O Senado aprovou na noite desta quarta-feira a chamada Medida Provisória do Bem e manteve a alteração do texto feita pela Câmara que ampliou o universo de empresas que podem ser enquadradas no regime de tributação Simples, contrariando a posição do governo. Entretanto, o Senado derrubou o benefício concedido aos setores de energia elétrica pela Câmara. Dessa maneira, como foi alterada pelos senadores, a MP do Bem terá que passar por nova apreciação na Câmara.
O governo quer fazer isso na quinta-feira porque a MP expirará dentro de uma semana, no próximo dia 13, caso não seja aprovada. Ao editar a MP do Bem, o governo isentou empresas exportadoras do PIS e Cofins incidente sobre bens de capital e criou, ainda, benefícios fiscais para diversos outros setores, como de tecnologia da informação e da construção civil.
Ao apreciar a MP, em agosto, a Câmara aprovou destaque que dobrou os limites de receita bruta anual que determinam se uma empresa é micro ou pequena e se tem direito a se enquadrar no sistema de tributação simplificado chamado Simples. A alteração atendeu a um antigo pleito das micro e pequenas empresas, mas não teve o apoio do governo.
Os limites passaram para R$ 240 mil no caso das microempresas e para R$ 2,4 milhões no caso das pequenas, o que, segundo a Receita Federal, eleva em 60 mil o número de empresas que poderão se enquadrar no Simples e impõe uma renúncia de arrecadação de R$ 1,8 bilhão por ano. O líder do governo no Senado, Aloizio Mercadante (SP-PT), afirmou que a alteração nos limites do Simples "implode" a lei geral da pequena e microempresa em gestação na Câmara - lei que tem o apoio do governo.

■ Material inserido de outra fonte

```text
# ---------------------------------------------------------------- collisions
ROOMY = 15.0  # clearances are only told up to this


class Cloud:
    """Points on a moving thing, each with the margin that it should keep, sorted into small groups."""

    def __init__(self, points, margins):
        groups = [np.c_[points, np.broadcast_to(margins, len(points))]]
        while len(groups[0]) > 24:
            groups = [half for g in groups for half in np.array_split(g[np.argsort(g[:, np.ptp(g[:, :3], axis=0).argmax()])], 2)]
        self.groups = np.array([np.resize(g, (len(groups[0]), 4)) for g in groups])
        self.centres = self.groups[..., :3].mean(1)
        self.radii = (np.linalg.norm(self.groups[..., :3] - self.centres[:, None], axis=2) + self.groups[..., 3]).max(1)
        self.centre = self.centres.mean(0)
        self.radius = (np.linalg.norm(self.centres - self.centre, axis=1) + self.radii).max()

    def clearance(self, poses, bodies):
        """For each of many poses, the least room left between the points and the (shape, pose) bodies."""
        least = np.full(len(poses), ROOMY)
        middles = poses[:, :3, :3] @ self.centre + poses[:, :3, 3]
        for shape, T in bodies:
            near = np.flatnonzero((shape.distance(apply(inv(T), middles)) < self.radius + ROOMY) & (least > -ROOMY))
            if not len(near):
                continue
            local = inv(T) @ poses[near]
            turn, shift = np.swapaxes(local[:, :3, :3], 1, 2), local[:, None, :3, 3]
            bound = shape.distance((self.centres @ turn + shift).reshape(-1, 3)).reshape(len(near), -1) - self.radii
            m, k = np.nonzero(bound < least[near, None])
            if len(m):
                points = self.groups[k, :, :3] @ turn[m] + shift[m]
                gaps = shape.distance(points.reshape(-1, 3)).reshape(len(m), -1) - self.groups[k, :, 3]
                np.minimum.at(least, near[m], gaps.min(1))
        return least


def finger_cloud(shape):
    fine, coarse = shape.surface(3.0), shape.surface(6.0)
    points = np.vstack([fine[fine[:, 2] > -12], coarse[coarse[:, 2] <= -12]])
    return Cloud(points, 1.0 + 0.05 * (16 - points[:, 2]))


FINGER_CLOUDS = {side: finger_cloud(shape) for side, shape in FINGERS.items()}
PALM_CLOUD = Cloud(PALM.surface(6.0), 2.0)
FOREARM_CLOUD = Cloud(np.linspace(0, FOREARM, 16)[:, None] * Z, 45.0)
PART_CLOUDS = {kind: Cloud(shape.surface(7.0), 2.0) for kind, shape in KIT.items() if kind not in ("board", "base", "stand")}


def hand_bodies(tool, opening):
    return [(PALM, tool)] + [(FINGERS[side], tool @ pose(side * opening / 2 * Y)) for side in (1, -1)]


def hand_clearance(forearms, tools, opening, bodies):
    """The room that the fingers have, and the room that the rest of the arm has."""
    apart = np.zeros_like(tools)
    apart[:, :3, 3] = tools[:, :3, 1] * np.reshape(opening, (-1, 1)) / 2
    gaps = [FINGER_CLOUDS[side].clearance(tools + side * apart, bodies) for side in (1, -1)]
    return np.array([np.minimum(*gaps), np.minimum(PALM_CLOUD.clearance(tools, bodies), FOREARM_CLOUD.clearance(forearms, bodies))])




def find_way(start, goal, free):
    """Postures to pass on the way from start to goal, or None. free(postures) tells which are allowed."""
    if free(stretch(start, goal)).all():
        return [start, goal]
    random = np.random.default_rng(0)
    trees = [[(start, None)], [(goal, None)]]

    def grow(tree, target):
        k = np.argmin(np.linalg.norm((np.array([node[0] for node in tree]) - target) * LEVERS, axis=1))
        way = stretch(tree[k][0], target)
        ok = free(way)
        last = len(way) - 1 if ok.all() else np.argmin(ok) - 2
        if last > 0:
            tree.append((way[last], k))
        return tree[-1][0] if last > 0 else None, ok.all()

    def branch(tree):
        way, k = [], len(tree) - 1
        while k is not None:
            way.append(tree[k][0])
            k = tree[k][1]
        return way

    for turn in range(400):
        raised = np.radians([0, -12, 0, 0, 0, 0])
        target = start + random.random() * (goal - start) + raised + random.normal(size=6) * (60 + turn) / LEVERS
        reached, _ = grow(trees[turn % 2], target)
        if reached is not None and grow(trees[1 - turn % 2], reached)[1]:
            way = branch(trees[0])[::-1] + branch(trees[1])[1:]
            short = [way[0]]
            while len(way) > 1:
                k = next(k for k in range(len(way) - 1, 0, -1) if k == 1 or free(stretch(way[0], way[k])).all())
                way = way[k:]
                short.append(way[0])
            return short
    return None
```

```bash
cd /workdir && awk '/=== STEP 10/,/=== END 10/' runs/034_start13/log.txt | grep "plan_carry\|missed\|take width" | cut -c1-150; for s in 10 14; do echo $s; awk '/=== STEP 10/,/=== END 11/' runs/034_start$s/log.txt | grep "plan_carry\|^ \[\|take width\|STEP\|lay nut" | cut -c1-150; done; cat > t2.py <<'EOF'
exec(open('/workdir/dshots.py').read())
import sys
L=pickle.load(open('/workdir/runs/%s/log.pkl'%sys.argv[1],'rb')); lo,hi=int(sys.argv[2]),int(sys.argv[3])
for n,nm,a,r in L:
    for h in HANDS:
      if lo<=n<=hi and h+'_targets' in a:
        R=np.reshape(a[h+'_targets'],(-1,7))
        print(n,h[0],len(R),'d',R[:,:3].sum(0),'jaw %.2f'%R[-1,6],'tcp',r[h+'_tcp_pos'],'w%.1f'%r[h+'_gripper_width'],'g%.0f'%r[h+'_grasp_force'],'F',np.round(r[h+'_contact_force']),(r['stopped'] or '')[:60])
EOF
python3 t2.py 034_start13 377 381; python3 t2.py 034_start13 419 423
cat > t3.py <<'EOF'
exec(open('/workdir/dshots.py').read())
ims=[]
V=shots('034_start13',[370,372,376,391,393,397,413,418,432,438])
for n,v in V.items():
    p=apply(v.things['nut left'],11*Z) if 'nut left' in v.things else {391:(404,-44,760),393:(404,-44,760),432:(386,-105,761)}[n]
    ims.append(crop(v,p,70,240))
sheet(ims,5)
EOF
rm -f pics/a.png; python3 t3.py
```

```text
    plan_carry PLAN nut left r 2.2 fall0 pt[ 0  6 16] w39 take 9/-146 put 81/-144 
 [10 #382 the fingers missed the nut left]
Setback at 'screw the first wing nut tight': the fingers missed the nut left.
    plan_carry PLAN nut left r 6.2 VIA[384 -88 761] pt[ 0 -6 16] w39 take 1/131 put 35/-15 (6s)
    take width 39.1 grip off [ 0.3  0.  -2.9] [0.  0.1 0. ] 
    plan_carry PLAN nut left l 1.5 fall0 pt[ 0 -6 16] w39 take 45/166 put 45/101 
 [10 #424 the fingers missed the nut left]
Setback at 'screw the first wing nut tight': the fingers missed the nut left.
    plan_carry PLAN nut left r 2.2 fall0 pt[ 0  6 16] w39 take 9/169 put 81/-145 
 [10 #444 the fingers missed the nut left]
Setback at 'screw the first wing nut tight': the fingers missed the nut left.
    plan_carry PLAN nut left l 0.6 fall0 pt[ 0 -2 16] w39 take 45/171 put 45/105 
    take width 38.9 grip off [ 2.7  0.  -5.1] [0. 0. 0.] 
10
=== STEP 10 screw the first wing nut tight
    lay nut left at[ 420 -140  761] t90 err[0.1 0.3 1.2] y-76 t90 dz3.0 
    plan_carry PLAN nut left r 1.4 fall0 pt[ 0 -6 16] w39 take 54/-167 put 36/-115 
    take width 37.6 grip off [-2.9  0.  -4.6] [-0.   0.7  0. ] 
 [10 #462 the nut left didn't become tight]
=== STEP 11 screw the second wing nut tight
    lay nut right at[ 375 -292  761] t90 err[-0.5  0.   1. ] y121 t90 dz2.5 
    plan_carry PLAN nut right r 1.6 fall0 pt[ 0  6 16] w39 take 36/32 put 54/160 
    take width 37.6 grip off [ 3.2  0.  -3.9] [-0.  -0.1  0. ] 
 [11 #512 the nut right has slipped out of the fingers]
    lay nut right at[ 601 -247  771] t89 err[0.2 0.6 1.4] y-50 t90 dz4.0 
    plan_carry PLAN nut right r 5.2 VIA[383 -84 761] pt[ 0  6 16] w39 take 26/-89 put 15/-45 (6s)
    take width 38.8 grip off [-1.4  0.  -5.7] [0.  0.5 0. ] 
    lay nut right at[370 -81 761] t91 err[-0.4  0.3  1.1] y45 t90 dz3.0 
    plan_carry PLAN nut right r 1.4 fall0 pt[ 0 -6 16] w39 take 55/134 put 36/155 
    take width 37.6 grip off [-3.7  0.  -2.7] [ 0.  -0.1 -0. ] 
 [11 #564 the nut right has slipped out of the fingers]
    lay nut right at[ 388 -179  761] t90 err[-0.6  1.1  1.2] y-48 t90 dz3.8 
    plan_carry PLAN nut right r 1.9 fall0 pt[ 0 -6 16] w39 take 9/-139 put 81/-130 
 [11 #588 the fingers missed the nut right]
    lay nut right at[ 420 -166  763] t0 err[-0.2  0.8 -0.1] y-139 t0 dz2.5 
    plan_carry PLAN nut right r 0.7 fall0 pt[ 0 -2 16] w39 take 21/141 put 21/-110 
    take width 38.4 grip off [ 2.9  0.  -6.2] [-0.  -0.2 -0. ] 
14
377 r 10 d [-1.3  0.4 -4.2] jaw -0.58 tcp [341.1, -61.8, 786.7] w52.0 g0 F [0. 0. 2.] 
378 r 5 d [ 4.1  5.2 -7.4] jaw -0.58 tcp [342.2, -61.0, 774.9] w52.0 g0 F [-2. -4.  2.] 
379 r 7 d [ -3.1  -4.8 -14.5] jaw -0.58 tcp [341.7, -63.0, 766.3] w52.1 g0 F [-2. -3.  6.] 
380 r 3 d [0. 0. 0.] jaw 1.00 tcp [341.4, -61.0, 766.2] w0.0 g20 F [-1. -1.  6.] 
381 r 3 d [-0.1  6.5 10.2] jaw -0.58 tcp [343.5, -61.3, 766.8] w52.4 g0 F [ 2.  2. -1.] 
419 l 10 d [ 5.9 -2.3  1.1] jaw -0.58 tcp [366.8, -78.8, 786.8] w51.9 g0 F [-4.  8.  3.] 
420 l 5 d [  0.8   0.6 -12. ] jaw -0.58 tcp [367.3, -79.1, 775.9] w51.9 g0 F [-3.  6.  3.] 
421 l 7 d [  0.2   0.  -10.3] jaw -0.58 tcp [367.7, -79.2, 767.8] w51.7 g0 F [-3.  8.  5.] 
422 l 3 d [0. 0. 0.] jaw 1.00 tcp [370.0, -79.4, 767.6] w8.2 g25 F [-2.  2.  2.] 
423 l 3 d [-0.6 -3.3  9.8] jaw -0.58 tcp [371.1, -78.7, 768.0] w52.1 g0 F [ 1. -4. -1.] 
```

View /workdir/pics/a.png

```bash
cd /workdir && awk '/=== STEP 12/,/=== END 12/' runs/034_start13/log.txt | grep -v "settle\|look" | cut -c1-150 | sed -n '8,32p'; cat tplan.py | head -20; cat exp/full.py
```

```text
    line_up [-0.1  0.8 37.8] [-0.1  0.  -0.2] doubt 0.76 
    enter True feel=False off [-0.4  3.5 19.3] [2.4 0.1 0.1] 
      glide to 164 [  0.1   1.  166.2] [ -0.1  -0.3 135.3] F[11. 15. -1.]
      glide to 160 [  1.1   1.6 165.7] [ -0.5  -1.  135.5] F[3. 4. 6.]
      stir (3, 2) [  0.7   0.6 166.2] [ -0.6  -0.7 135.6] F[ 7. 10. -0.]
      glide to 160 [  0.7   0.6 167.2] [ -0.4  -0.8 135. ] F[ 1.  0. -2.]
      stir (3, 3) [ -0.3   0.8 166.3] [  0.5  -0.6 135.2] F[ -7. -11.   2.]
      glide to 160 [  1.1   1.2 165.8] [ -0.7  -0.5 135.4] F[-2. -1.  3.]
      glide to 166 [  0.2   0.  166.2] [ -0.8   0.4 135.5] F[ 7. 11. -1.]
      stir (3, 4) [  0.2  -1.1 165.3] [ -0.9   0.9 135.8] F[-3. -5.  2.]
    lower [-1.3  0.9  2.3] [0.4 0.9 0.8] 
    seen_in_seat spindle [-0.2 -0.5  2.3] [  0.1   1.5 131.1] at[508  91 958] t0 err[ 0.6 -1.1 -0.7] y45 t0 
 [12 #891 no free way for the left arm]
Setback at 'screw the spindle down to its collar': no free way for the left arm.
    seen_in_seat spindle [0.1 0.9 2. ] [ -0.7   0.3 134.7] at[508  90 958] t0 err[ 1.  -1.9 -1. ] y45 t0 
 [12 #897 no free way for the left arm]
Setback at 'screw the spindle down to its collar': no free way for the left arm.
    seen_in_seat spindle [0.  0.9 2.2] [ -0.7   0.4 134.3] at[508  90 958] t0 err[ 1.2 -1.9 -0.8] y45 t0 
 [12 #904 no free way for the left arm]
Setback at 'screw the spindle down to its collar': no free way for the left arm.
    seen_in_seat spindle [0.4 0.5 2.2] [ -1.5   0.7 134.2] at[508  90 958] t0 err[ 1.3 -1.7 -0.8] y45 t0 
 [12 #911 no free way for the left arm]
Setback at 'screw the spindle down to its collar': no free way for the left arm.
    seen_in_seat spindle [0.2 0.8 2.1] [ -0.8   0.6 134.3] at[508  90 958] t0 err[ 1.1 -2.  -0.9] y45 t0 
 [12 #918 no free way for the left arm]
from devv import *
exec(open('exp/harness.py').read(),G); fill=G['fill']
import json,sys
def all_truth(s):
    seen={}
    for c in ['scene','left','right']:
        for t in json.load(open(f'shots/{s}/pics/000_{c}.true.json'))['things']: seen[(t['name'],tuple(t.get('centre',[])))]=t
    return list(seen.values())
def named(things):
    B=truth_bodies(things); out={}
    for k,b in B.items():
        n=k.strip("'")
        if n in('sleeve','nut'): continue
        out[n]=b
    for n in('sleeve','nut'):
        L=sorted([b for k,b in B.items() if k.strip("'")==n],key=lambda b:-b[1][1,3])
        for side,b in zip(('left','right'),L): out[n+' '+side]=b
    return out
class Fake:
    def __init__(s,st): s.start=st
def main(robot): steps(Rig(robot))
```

Segundo Mercadante, para evitar a sonegação e a informalidade, o governo defende a criação na lei de um regime tributário progressivo para as pequenas empresas, a exemplo do que é feito no Imposto de Renda.
- O Simples é um regime superado - afirmou.
Ele sugeriu que o presidente Luiz Inácio Lula da Silva pode vetar artigo da legislação que trata do Simples, com o compromisso de apoiar a aprovação, em regime de urgência, da lei geral específica para o setor. O Senado derrubou a modificação feita à MP na Câmara que devolveu para o regime cumulativo a Cofins e o PIS incidente sobre o setor de energia elétrica. A mudança, caso mantida, implicaria que a alíquota do PIS/Cofins das tarifas de energia elétrica residencial, rural e de iluminação pública cairia de 9,75% para 3,65%.